In an August 10th article, Inside Higher Education writes that CCNY exercised questionable ethics with respect to Congressman Rangel's fundraising. Paulette Maehara of the Association of Fundraising Professionals says that "higher education fund-raisers are ethically bound to disclose conflicts of interest and they should also ensure anyone working on their behalf is similarly free of conflict." Not all experts agree. Moreover, the article points out that CUNY's fundraising policies do not prohibit obtaining gifts unethically. But it requires a fetishization of bureaucratic rules and an indifference to bad ethics to claim that a CUNY policy gave former CCNY president Gregory Williams and his staff latitude to entangle the university in Congressman Rangel's corruption. The New York Post began reporting on this story in 2007. It involves use of Congressional letterhead to raise millions of dollars from Verizon, AIG, New York Life and Nabors Industries, all of whom were asking for quid pro quo legislative favors from Mr. Rangel, possibly while CCNY's representatives were in the same room.

Ought not a faculty union provide a moral voice for the faculty it purports to represent? And if so, why is the PSC deafeningly silent about Democratic Congressman Charles B. Rangel's corrupt "monument to himself" at CCNY? Instead of honoring dishonorable politicians who serve in the PSC's partisan clubhouse, the Charles B. Rangel Center and its associated conference centers and libraries ought to be renamed as the Centers for the Study of Ethics in Public Service. As well, CCNY should refuse Mr. Rangel's papers. If Riker's Island has no room for them, perhaps Mr. Rangel can strong arm a donation for a new wing to its jailhouse.

Tuesday, April 27, 2010

I Help Expose Faculty Union's Lies

Professor David Seidemann of Brooklyn College sued the faculty union of the City University of New York, the Professional Staff Congress (PSC).  The suit concerned the far-left union's use of dues money for political purposes unrelated to contract negotiation or administration.  The State of New York threatens any faculty member who would rather not pay dues to the union with violence.  Those not in the union must pay an agency fee.   The union has done little, if anything, to further the faculty's broad economic goals. Once the highest paid faculty in the nation, the CUNY faculty are now in the bottom quartile.  But the union spends an inordinate amount of time  in pro-left-wing and pro-Obama political activity. Initially, the current leadership's insurgency had been funded by one of George Soros's institutes.  In effect, the leadership is using the union as a cash cow to fund left wing political activity while failing to competently operate a union.

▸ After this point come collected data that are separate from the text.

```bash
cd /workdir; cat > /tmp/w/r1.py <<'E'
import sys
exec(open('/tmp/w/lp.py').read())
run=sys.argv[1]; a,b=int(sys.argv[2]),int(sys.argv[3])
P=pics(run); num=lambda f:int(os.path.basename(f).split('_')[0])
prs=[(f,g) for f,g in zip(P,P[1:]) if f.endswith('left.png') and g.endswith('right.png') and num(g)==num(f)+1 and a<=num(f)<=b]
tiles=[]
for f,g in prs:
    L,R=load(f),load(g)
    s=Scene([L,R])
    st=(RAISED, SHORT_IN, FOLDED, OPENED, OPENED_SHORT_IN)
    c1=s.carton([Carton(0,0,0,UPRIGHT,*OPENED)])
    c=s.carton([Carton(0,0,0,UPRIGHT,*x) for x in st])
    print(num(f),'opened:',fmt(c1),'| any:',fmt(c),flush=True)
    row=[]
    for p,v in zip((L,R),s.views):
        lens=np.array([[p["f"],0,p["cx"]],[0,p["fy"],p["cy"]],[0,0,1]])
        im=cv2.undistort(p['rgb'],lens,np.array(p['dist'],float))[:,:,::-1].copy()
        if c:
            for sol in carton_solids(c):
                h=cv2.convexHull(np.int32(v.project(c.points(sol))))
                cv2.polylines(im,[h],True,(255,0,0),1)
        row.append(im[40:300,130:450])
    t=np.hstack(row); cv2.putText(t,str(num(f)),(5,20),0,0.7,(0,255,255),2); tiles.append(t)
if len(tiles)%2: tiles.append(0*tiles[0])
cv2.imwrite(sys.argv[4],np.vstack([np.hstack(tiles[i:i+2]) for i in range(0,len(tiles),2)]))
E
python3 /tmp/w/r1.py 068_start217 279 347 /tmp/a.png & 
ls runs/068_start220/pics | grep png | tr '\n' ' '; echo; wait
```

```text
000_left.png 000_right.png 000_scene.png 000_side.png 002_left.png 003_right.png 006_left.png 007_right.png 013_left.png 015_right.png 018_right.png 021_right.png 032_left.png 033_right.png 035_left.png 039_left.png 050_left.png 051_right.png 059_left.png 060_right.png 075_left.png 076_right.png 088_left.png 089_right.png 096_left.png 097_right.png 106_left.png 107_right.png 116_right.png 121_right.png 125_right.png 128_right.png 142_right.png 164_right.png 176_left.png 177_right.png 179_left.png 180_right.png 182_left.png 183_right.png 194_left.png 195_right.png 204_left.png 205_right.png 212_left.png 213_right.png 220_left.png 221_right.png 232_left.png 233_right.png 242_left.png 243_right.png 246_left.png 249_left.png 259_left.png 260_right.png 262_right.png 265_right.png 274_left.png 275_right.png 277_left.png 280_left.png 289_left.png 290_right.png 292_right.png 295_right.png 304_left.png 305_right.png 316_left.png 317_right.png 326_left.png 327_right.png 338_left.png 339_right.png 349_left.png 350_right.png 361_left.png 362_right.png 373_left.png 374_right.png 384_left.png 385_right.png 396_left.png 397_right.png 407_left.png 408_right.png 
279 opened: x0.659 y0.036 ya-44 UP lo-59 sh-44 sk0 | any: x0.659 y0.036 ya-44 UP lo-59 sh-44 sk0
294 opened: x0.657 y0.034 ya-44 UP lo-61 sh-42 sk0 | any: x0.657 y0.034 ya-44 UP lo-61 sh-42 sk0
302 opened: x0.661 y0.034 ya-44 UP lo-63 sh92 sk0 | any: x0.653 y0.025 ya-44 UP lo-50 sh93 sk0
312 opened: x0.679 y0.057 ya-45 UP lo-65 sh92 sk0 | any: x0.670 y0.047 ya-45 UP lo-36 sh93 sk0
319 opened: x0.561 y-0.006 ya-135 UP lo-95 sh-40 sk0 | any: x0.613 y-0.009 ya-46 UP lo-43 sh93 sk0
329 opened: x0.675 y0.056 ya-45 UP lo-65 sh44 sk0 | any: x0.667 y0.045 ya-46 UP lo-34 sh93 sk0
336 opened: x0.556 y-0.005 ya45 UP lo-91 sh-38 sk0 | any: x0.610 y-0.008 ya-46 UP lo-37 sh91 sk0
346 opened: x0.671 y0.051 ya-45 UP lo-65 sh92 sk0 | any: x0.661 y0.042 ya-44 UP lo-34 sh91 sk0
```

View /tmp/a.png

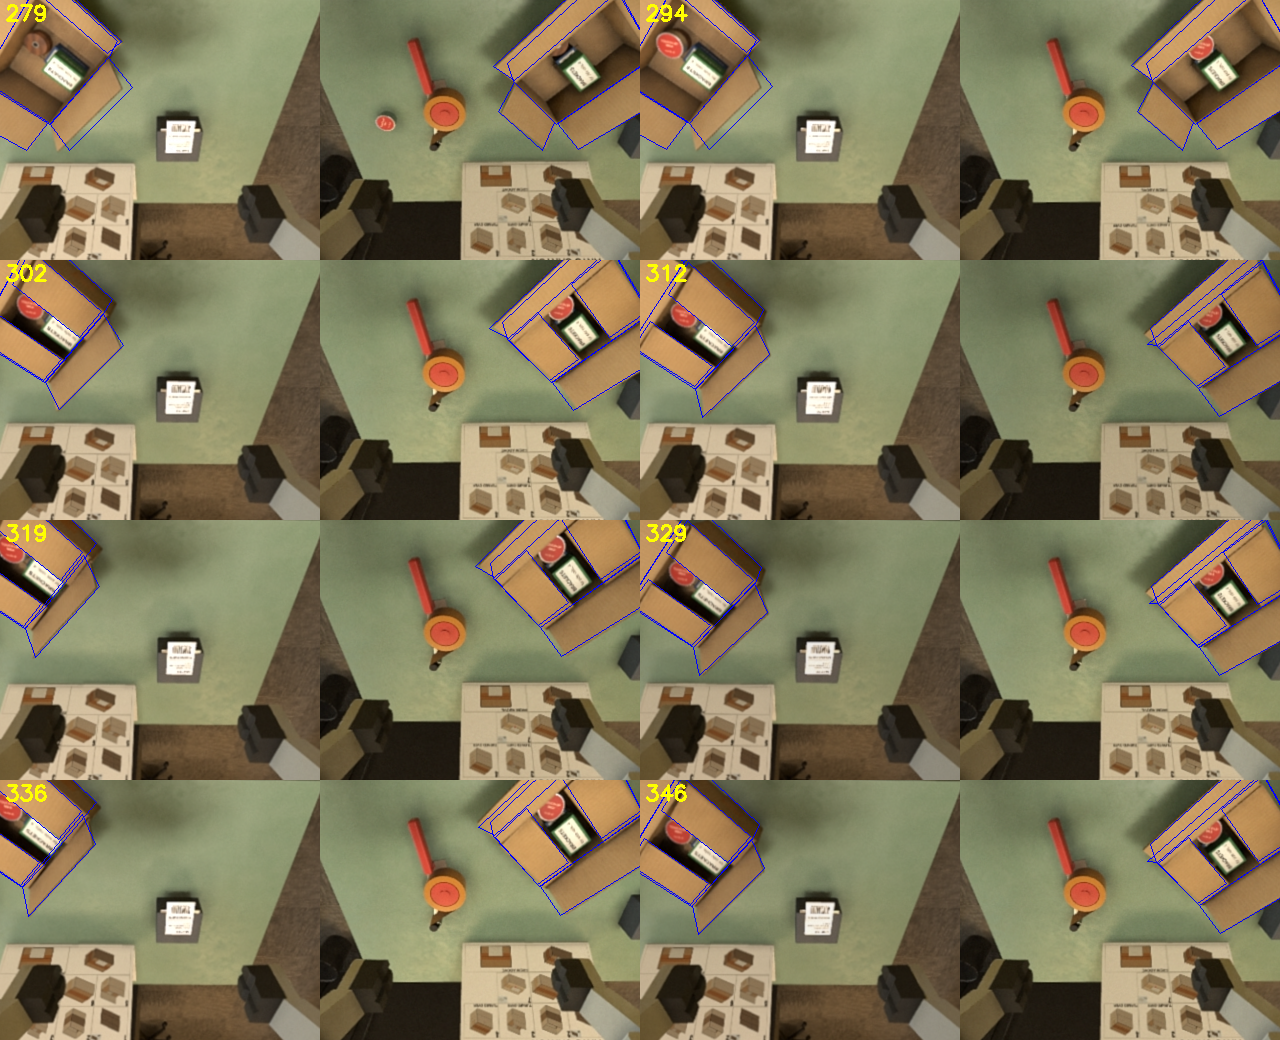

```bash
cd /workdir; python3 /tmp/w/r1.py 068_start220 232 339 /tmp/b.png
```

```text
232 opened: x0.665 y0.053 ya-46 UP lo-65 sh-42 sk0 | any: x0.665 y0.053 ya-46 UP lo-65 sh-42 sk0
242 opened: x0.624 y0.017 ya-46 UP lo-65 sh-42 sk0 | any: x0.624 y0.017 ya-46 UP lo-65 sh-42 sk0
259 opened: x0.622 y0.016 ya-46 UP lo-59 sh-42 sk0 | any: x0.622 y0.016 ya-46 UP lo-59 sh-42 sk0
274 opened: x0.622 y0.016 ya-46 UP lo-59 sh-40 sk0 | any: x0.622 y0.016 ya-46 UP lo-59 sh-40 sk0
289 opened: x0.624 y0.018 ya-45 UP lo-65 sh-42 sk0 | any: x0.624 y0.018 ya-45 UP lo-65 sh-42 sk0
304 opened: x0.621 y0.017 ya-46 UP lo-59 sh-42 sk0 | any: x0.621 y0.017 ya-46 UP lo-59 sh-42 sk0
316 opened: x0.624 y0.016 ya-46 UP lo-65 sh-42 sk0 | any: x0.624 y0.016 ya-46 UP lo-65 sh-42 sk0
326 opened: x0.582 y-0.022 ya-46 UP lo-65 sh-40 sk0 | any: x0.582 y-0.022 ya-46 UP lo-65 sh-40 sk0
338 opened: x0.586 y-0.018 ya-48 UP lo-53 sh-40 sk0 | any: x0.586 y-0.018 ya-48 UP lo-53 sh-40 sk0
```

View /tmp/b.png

Seidemann had sued to require that non-members who are violently forced to the agency fee be able to get a refund for the portion of their dues spent for political purposes.  Initially the PSC claimed that less than 1% of the dues was used for political purposes.  One of Seidemann's former students is now an attorney at the prestigious firm of Jones, Day and he took the case pro bono. Because of a pro-union federal magistrate, the case had to be appealed twice.  As the case was appealed, more and more of the union's budget turned out to be devoted to political purposes.  When they were still not fully examined, the PSC decided to cut its losses and offered to pay Jones, Day Seidemann's legal fees.  By the time they settled, the court had forced the PSC to admit that over 14% of its budget is spent for political purposes.  The true amount is even more.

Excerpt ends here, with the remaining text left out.